Le Canada de Michelle Jean dans tout ça.

L’actuelle secrétaire générale de l’OIF, la Canadienne Michelle Jean qui est à la fin de son premier mandat à la tête de l’Organisation ne fait aucun commentaire du revirement de Paris. Elle affûte ses armes en coulisse et son équipe maintient tout un mystère sur les intentions de leur championne. Elle, qui s’attendait, a un soutien d’un nombre élevé d’Etats membres a certainement été débouté par cette entente franco-rwandaise à ses dépens. Ses proches balayent d’un revers de la main l’argument féministe et de nationalité avancé par Macron. Michelle Jean est une femme canadienne d’origine africaine et toc !

Le Canada soutient sa candidate et digère mal le retournement de Paris. Mais vu que rien n’est encore jouer, les observateurs apprécieront.

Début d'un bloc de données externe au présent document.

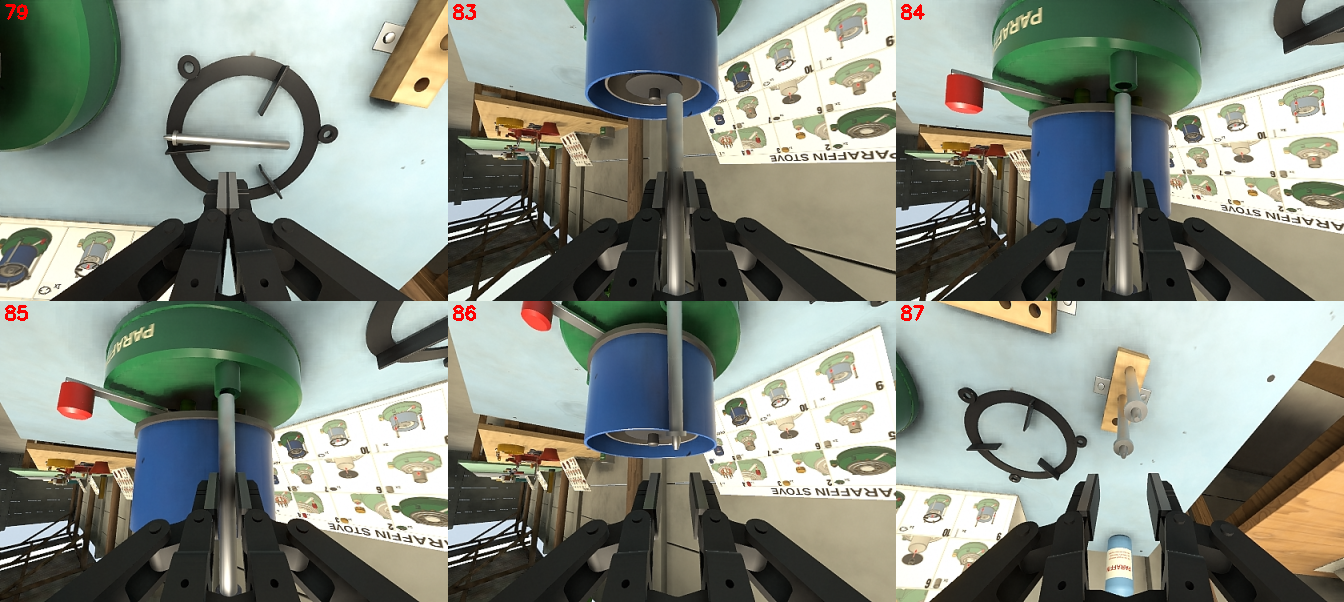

Une leçon pour les dirigeants fantoches.

Paul Kagamé n’est pas un sain. Il à la tête d’un régime rigide et est peu enclin à la négociation. Cependant, grâce à la nouvelle dynamique impulsée et son intransigeance à céder sur la souveraineté de son pays, il a réussi à faire du Rwanda un phare dans l’obscure région des grands lacs et à forcer le respect de nombreux pays du monde y compris les grandes puissances. 

C’est ce leadership exprimé, qui fait qu’aujourd’hui la France éternelle lui fait la cour. Poussant le bouchon jusqu’à lui offrir l’organisation qui promeut sa langue. Les Chefs d’Etats africains qui continuent encore à jouer les relations paternalistes vis-à-vis de Paris devraient avoir honte et prendre le leadership de Paul Kagamé comme modèle économique et de sauvegarde de la souveraineté. Surtout, que cette alliance intervient au moment où certains nostalgiques de la colonisation vantent les mérites de ce crime contre l’humanité simplement en voulant plaire à Papa.